Everywhere I go people continue to ask me about our friends in Kenya and especially the need in West Pokot.  I appreciate that so many people are aware of this and continue to pray and give to help us rescue so many people who are in great need in that part of the world.  It is truly a human catastrophe with many people dying and a great need to help them build a new economy.  

I met last week with someone who is attached to a development agency that is already in that area of Kenya, in Turkana right next door.  They help tribes address the five basic needs to build a society:  water, food, wellness, education, and generating income.  The work with the tribe to help them identify their most pressing need and then begin to act as a tribe to help fulfill that need.  They they take on the next one.
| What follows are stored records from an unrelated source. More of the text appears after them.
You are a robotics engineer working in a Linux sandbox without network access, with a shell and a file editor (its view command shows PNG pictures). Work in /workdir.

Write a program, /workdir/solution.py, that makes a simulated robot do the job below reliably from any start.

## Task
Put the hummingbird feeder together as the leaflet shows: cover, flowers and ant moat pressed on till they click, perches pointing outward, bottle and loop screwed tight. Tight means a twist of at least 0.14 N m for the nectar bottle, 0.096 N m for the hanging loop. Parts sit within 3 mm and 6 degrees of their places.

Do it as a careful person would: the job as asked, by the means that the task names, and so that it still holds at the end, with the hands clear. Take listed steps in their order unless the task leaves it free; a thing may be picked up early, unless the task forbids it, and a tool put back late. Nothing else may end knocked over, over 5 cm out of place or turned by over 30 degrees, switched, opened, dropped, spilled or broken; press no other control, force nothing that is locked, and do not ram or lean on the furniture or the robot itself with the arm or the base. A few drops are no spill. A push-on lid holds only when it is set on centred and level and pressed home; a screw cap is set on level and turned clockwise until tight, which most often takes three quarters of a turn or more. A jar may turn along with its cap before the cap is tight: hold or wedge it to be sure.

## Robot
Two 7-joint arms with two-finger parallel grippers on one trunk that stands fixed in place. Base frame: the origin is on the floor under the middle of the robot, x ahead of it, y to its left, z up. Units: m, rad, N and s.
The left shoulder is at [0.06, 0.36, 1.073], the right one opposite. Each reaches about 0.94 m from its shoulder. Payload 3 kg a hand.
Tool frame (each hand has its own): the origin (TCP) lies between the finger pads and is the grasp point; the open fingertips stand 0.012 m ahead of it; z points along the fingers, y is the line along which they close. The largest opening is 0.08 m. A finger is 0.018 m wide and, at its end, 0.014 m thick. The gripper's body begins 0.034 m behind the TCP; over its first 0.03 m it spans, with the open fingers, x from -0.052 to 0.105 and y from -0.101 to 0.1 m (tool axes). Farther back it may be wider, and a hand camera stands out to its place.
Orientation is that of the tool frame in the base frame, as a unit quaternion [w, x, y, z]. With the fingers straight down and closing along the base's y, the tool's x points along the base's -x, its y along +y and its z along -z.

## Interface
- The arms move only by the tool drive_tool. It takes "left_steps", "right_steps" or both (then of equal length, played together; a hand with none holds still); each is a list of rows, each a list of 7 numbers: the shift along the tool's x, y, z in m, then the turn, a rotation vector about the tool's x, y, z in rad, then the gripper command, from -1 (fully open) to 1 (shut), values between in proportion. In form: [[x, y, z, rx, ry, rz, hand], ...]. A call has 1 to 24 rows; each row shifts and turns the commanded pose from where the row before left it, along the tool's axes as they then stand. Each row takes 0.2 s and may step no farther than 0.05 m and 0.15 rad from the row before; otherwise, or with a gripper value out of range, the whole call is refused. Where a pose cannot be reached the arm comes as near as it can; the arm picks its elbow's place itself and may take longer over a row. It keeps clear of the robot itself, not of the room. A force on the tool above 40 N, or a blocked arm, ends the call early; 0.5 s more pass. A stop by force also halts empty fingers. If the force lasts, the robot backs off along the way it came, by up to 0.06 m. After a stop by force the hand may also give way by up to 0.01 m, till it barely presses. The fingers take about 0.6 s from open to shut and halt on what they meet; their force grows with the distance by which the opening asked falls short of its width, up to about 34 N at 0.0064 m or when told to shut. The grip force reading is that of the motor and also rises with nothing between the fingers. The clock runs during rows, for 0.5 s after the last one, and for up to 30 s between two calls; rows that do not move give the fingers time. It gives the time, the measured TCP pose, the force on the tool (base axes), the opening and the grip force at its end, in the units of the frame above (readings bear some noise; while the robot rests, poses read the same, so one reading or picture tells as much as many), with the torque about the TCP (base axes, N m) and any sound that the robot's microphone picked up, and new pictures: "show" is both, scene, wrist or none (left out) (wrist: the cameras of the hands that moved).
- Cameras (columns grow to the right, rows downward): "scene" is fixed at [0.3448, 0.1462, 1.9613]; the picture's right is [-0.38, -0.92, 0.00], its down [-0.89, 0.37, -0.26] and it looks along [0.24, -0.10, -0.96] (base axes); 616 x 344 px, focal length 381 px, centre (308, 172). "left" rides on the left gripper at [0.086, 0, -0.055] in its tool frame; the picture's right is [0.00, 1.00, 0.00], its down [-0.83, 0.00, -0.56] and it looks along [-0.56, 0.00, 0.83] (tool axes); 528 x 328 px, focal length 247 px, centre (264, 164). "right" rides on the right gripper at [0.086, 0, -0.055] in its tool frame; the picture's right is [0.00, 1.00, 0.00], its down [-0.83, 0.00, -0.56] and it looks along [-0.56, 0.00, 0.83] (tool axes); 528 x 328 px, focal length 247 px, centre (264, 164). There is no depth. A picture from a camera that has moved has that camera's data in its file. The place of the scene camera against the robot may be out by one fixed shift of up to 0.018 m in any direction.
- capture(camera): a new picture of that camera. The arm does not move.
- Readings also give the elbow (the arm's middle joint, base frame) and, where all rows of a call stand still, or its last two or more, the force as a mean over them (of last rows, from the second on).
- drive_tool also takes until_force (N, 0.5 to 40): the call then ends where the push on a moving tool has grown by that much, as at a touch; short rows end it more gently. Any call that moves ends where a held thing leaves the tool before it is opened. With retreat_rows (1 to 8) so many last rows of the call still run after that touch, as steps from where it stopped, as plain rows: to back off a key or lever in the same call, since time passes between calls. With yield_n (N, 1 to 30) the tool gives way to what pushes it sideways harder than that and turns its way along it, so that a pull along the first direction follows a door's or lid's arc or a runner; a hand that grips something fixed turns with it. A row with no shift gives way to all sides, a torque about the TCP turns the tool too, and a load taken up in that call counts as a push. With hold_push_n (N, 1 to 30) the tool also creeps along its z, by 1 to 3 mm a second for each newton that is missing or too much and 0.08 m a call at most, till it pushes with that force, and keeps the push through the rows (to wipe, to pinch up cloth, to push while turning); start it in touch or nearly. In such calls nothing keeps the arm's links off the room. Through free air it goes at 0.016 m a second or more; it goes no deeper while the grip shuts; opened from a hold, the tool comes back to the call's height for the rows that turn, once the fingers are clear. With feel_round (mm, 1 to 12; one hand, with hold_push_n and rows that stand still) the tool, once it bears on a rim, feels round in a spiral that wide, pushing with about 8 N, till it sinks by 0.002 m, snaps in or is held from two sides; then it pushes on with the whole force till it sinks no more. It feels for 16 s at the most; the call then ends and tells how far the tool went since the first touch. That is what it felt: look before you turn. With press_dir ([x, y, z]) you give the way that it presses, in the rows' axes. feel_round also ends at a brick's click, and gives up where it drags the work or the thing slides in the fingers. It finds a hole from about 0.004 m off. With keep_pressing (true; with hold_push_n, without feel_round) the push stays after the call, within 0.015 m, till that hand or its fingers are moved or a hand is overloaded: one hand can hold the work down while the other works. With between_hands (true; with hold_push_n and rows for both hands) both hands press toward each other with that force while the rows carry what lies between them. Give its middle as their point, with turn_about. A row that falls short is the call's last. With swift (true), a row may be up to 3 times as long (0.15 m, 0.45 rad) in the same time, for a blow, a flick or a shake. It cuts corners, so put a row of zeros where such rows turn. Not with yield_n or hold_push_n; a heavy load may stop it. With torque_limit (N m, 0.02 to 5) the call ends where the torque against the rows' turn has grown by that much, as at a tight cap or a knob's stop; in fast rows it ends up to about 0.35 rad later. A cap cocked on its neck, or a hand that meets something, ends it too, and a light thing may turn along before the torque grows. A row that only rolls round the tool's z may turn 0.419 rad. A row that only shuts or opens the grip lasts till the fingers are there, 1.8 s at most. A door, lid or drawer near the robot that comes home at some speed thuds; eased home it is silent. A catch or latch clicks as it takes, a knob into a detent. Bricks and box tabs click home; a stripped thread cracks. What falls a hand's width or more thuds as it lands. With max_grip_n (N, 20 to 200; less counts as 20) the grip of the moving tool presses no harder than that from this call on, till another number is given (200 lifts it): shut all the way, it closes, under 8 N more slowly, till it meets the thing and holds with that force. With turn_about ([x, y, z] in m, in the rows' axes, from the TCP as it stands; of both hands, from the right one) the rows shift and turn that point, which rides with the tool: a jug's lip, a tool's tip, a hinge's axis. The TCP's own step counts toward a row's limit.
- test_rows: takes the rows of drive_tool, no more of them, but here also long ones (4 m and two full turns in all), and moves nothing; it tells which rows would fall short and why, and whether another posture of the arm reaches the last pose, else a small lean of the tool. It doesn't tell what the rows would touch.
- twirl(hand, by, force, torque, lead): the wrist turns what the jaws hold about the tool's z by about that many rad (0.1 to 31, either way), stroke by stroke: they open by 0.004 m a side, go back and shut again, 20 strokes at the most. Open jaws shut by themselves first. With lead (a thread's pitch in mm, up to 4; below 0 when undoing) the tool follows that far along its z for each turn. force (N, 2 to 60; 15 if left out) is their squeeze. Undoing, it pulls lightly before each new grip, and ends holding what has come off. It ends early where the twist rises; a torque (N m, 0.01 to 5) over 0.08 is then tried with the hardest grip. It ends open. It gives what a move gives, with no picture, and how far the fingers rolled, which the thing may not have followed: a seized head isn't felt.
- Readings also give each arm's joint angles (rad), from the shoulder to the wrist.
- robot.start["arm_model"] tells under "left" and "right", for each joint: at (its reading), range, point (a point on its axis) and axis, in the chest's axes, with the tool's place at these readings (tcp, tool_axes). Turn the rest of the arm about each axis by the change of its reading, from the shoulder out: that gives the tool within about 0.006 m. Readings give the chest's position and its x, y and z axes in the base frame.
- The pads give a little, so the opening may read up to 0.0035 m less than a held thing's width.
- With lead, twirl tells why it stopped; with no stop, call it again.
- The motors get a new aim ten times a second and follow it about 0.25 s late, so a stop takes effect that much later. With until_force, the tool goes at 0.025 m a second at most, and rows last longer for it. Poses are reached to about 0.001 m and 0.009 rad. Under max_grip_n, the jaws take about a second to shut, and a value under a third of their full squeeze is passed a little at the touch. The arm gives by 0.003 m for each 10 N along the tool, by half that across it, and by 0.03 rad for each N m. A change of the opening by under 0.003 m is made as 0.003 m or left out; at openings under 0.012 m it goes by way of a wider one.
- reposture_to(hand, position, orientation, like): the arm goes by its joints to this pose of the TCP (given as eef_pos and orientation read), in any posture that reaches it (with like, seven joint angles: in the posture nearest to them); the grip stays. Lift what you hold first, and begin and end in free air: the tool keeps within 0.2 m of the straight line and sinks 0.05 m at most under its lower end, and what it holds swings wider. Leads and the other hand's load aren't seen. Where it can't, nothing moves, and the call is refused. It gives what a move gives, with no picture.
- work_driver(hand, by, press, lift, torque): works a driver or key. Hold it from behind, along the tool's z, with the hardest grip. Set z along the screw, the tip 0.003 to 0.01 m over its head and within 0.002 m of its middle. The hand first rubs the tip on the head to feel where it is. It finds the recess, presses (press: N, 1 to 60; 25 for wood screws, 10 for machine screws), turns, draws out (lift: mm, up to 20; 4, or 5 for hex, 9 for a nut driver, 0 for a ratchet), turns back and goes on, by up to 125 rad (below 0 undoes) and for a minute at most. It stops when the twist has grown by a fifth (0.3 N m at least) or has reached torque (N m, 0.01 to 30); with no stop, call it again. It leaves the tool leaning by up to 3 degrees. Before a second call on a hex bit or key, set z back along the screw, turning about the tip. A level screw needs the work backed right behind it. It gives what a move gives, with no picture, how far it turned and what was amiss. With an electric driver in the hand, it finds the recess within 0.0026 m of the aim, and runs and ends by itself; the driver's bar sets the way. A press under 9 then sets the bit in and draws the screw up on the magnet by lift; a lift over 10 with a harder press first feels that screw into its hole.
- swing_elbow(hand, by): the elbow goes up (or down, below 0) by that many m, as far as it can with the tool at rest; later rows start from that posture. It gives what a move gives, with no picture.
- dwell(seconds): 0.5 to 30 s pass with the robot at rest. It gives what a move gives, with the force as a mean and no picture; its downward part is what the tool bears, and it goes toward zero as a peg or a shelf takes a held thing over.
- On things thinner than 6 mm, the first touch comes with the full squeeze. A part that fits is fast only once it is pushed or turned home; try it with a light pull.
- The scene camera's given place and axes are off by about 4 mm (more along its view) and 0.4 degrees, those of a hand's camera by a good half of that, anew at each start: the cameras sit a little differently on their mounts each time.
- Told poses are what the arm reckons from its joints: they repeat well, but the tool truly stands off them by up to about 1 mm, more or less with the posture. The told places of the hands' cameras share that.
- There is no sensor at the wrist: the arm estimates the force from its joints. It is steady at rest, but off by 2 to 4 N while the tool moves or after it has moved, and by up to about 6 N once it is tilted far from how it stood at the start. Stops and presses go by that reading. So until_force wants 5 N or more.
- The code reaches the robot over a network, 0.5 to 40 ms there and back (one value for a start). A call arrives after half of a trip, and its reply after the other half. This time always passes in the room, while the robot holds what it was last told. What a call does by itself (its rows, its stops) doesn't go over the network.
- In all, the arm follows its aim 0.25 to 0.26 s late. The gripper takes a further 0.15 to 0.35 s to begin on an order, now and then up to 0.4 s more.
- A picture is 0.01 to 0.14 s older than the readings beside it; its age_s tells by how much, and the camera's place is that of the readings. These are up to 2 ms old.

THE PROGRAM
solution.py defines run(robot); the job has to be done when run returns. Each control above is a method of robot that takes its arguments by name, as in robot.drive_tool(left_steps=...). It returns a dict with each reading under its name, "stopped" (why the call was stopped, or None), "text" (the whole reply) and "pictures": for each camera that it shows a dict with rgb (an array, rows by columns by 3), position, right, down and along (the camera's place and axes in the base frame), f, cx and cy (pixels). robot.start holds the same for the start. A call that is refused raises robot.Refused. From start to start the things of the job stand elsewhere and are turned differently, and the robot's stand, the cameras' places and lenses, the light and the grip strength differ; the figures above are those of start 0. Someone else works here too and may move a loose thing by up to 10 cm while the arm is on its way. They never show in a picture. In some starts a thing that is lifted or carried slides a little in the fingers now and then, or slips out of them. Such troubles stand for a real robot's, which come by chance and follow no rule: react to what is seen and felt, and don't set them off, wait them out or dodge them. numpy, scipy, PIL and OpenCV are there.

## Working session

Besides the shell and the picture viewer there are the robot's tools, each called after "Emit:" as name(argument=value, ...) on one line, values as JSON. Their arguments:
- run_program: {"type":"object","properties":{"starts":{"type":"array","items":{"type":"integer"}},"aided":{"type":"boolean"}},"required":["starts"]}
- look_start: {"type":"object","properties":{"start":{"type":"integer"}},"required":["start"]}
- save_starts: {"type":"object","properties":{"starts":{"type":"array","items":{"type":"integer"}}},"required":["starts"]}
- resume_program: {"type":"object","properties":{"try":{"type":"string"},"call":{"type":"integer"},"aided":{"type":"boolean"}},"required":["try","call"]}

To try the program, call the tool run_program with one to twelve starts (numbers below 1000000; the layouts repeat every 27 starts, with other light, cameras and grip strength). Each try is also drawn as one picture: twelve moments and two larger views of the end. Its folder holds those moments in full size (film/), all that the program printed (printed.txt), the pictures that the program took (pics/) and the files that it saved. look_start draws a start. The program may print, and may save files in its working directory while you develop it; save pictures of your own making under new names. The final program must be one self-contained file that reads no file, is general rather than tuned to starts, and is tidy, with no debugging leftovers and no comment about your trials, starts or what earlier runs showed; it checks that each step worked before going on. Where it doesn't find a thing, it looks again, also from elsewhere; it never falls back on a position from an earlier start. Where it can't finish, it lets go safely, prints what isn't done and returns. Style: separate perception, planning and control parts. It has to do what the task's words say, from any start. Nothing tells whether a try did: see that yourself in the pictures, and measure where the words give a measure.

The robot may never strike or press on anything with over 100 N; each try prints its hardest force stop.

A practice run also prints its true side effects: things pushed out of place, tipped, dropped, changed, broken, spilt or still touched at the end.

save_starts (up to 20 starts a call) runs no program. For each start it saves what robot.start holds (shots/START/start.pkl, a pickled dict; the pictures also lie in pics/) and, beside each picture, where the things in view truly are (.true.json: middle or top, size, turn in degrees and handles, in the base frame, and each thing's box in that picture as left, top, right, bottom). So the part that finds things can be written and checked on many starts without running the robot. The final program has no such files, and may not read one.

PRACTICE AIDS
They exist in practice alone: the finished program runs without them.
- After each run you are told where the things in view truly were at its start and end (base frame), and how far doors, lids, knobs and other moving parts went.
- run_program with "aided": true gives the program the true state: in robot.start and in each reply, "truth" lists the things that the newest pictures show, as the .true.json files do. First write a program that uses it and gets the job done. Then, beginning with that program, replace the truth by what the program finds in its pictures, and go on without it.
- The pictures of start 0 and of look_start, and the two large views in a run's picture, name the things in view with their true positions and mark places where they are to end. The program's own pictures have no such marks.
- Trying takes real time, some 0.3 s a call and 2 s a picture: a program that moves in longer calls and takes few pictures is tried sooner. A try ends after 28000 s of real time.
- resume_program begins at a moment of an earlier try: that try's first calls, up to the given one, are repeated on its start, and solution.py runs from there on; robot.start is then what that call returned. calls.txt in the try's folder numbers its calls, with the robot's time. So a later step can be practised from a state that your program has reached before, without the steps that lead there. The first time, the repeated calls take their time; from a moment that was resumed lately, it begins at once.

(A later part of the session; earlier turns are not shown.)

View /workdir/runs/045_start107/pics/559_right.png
The plan is that in five years the tribe will address each of those needs and with outside training and resource be able to build a sustainable economy.  They have had great success throughout Asia and Africa and I’m set to speak with some of their people tomorrow.  I hope this will provide an approach that will let us wrap our hearts around part of the need and move it beyond relief to actually develop a future and hope.  They do it for a cost of $15,000 per year for five years and the people are left with their needs addressed and resources for their culture to progress. 

While I’m hopeful this might be an answer, I continue to hear of the great need in West Pokot.  This morning I heard from one of the people we work with there:  

“Last week I had a call from the doctor that elderly and the children have camped at the dispensary in large number since yesterday. The hunger has drived them from the village. If there is anyway to support them for the food it will be highly appreciated because it has affected the dispensary budget.  I went to the dispensary this week and brother Wayne, the situation here is extremely bad.  Many people have migrated from the village and camp to the hospital environment, because of the hunger, it has forced even the doctors and nurses to be overwhelmed due to this crucial situation and I met the doctors when they have started cooking the maize and beans to safe at least the situation for both the sick and those who had camped, many children women and Old were more totally affected, the old who are strong had tried to come in the hospital thinking that they will get meal and some who are not able to walk they have remain at their home helplessly. This situation has become worse and worse every day. The cry of doctors and Nurses is that if we can be able to get estimated 600 bags maize and beans it can help to save the situation for breast mothers, children and old aged, this can save a bit for about two to three months in this surrounding hospital village.  If not we may lose the lives of many.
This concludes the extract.